Étant le dernier membre de notre espèce, il me considérait comme sa propre fille et se battait pour moi de toutes ses forces. Ma présence lui rappelait chaque jour ce terrible drame, tout en lui offrant un léger réconfort.

 Kaya et moi le serrâmes chaleureusement dans nos bras, notre instinct maternel primant sur notre pudeur. Il se laissa aller et pleura à chaudes larmes. Le voir dans cet état me brisait le cœur. Si seulement je pouvais l’aider à surmonter sa peine.

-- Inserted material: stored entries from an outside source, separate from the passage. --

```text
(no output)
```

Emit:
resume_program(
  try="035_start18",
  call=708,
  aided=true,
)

 Le reste de la soirée se prolongea dans cette ambiance morose. Tout le monde eut du mal à s’endormir, rongé par des pensées amères.


 Je me demandais si ce désert avait une fin. La révélation d’Avorian avait suscité en nous une certaine lassitude. Nous étions tous délicats et aux petits soins avec lui. Kaya, très perturbée, s’en voulut d’avoir abordé ce sujet. Elle balaya l’air d’un geste sec en me confiant : « Quelle idiote ! J’aurais dû m’en douter ! Qu’est-ce qui m’a pris de poser cette question ! » Je ne pouvais que compatir, moi qui manquais souvent d’habilité et de tact envers Avorian.

 Et si les vêtements que je portais avaient appartenu à sa fille ? J’imaginais sa douleur, une constante piqûre de rappel. En psychologie terrienne, on parlerait de transfert émotionnel, où il pourrait projeter son affection sur moi, nourrissant peut-être le désir inconscient de faire revivre sa fille à travers ma présence...

 Les jours se ressemblaient trop à mon goût, malgré l’agréable sensation de vitesse que nous procuraient nos montures. Le souffle du vent brossait continuellement les grains de sable. Parfois, ils roulaient et dévalaient les dunes, créant un nuage de poussière.

 Nous souffrions du manque d’eau ; ma peau me semblait aussi foncée que celle des Komacs.


 Le lendemain, nous atteignîmes enfin une nouvelle oasis. Alors que Kaya et les jumeaux dévalaient la dune à toute vitesse pour plonger dans le petit étang, je quittai mon embanore, prenant le temps de m’étirer et de faire quelques mouvements avant d’aller me désaltérer. Avorian, étonnamment souple et habile pour son âge, grimpa à un arbre pour y chercher des fruits mûrs aux couleurs éclatantes. Je l’aidai à nous réapprovisionner en nourriture.

 Nous passâmes un long moment à nous laver dans le bassin rafraîchissant, bercés par le doux son de l'eau. L'odeur fraîche de la végétation contrastait avec le parfum chaud du sable, promesse de vie au cœur du désert

– Nous arrivons bientôt, nous prévint Kaya. Demain, si tout se passe bien.

– Oh non… Il faut déjà se quitter ? se plaignit Ishaam.

– Je ne sais pas comment nous aurions fait sans vous. Nous serions sans doute morts de soif, calcinés depuis longtemps, perdus au milieu des dunes, murmurai-je à nos précieux guides.

– Oui, ou dévorés par les Glemsics et possédés par les esprits sombres, ajouta Ishaam un ton ironique.

– Un grand merci pour votre aide, dit Avorian, sa voix empreinte de gratitude. Nous vous avons mis en danger, et malgré tout, vous êtes restés à nos côtés. Nous vous en serons éternellement reconnaissants.

 Des larmes perlèrent au coin de ses yeux, reflets de la douleur de la séparation à venir. Nos trois Komacs se jetèrent sur lui dans une étreinte qui disait tout.

 La soirée fut silencieuse, l’atmosphère pesante. Un réel déchirement étreignait nos cœurs à l’idée de devoir se quitter.

 Je m’allongeai aux côtés de Merian. Nous échangeâmes de tendres baisers pendant une bonne partie de la nuit, soufflant des mots doux. Je me blottis dans ses bras, savourant une dernière fois la chaleur de sa présence réconfortante avant de sombrer dans un sommeil apaisé.